4. En la sociedad actual, que busca aprovechar al máximo los recursos productivos, se percibe un proceso uniformador, que pone en peligro las libertades personales e incluso las culturas nacionales. ¿Cómo reaccionar? La doctrina social de la Iglesia contiene los principios de una respuesta que respeta el papel de las personas y de los grupos. Pero para promover una cultural global de esos principios morales absolutos que son los derechos de la persona, es preciso que cada cristiano empiece por sí mismo, tratando de reflejar la imagen de Cristo en todos sus pensamientos y en todos su actos. Ciertamente, este programa no es fácil. Es más bien un acto de fe arduo, porque seguir a Cristo significa emprender un camino que lleva a negarse a sí mismo para entregarse a Dios y a los hermanos.

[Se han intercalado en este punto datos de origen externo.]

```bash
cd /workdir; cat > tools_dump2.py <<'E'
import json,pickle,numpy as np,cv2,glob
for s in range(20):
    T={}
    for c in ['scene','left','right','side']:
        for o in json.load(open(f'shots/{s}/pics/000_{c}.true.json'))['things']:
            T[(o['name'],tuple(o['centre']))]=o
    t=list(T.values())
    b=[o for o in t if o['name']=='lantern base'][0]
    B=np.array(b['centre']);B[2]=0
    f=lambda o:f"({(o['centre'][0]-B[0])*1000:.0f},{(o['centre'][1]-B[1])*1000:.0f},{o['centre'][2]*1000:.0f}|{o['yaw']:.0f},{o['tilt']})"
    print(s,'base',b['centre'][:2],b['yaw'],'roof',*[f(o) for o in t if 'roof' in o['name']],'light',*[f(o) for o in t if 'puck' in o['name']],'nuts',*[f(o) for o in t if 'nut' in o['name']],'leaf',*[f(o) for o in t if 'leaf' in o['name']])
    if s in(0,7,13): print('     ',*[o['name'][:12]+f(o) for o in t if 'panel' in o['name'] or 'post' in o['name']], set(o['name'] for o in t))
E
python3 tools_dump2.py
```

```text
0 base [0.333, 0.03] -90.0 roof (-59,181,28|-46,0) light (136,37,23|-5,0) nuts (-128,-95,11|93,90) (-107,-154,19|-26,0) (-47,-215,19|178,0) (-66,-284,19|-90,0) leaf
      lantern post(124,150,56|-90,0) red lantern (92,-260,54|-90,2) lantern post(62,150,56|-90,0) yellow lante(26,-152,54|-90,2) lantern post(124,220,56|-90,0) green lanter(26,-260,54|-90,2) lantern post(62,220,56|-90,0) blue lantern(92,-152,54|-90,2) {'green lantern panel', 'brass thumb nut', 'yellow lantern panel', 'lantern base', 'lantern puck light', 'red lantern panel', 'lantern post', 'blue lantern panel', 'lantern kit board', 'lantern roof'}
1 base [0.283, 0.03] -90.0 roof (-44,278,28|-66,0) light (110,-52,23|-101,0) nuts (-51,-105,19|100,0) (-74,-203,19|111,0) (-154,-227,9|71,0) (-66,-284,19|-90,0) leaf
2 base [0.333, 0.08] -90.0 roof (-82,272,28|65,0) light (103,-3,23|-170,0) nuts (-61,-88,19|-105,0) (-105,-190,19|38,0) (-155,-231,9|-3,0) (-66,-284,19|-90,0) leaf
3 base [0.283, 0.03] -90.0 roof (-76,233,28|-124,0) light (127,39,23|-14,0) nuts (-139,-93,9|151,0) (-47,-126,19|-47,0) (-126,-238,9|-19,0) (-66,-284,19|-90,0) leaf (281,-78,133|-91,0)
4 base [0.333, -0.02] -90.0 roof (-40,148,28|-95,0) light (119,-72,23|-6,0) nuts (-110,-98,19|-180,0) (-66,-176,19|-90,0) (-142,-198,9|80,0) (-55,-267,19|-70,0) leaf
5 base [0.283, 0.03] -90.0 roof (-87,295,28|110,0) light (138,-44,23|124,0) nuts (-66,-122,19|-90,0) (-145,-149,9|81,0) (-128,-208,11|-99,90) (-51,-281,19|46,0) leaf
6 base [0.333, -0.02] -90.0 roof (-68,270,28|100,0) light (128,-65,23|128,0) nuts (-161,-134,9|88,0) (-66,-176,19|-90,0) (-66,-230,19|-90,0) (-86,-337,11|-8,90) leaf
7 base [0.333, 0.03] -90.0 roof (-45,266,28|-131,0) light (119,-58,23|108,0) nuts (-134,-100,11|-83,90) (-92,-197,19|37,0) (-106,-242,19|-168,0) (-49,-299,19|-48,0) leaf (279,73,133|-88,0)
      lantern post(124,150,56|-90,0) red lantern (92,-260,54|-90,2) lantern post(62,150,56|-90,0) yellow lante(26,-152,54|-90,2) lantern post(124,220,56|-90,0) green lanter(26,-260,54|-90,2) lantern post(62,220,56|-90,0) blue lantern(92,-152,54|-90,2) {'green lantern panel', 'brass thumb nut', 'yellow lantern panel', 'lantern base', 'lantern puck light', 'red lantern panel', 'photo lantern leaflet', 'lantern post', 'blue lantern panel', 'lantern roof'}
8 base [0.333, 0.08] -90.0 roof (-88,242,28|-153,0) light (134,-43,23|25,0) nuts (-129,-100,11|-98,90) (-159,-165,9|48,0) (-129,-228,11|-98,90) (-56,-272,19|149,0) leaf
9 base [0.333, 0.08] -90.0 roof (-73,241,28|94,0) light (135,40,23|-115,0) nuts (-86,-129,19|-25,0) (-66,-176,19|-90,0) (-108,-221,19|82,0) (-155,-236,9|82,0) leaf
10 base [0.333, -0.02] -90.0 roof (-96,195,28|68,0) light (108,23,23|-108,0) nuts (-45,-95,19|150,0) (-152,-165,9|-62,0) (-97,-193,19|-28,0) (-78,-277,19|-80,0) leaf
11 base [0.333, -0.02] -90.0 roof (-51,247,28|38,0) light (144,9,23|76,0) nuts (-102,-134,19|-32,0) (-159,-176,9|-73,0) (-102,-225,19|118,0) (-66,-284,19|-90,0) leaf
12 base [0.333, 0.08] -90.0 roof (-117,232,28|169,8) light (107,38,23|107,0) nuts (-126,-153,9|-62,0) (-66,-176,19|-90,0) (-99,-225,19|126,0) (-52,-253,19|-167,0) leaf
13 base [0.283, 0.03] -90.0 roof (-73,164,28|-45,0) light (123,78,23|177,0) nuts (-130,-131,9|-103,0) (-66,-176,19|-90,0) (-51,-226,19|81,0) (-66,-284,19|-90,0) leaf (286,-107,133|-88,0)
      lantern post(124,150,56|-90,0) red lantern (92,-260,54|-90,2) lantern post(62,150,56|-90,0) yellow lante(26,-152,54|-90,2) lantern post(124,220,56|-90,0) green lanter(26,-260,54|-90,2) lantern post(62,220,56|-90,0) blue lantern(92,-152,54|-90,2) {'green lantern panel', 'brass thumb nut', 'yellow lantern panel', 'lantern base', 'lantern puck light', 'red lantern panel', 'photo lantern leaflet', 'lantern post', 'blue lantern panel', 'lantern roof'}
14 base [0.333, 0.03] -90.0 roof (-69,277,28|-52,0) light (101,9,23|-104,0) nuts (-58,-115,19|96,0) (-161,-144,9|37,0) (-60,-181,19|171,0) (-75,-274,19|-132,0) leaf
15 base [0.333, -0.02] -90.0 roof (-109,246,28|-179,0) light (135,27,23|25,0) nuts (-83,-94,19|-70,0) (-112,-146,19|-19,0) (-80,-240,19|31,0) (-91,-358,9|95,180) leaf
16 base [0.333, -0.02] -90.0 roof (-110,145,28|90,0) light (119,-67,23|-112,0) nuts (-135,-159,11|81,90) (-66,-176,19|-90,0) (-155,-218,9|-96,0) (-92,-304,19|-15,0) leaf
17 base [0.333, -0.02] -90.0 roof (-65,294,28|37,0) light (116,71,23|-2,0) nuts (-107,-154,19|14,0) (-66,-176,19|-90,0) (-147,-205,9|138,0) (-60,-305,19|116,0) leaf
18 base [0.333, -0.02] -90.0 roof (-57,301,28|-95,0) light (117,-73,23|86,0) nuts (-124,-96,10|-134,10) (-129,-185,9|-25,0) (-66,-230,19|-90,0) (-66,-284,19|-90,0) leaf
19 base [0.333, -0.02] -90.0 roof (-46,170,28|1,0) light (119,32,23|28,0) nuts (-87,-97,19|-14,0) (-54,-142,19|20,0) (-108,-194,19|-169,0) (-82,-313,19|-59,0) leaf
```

5. En el Mensaje para la reciente Jornada mundial de la juventud, que celebramos ayer, Domingo de Ramos, escribí que Cristo “es un Mesías que se sale de cualquier esquema y de cualquier clamor; no se le puede ‘comprender’ con la lógica del éxito y del poder, usada a menudo por el mundo como criterio de verificación de sus proyectos” (n. 2: L’Osservatore Romano, edición en lengua española, 23 de febrero de 2001, p. 3). Y expliqué que para seguir a un Maestro como él se requiere la valentía de un “sí” pleno a su llamada: “Si alguno quiere venir en pos de mí, niéguese a sí mismo, tome su cruz y sígame” (Lc 9, 23). Estas palabras expresan el radicalismo de una opción que no admite vacilaciones ni dar marcha atrás. Es una exigencia dura; aún hoy esas palabras resultan un escándalo y una locura (cf. 1 Co 1, 22-25). Y, sin embargo, hay que confrontarse con ellas. Queridos jóvenes, el Señor os conceda comprender cada vez más la misión a la que os llama. A la vez que os deseo una santa Pascua, permitidme que os renueve la invitación que hice en la Carta apostólica Novo millennio ineunte: “Rema mar adentro, duc in altum”. Esta invitación de Jesús a Pedro (cf. Lc 5, 4) os da la medida de la respuesta que el Señor espera de vosotros. Una respuesta total y de completo abandono en sus manos. Duc in altum!, donde el mar es más profundo, donde el misterio del amor de Dios abre ante vosotros espacios maravillosos, que toda una vida no bastaría para explorar.

Que os acompañe la Virgen, a la que pido os guíe por el camino exigente de la santidad. Con la santidad es como se cambia el mundo. Os bendigo de corazón.

Romana, n. 32, Enero-Junio 2001, p. 35-37.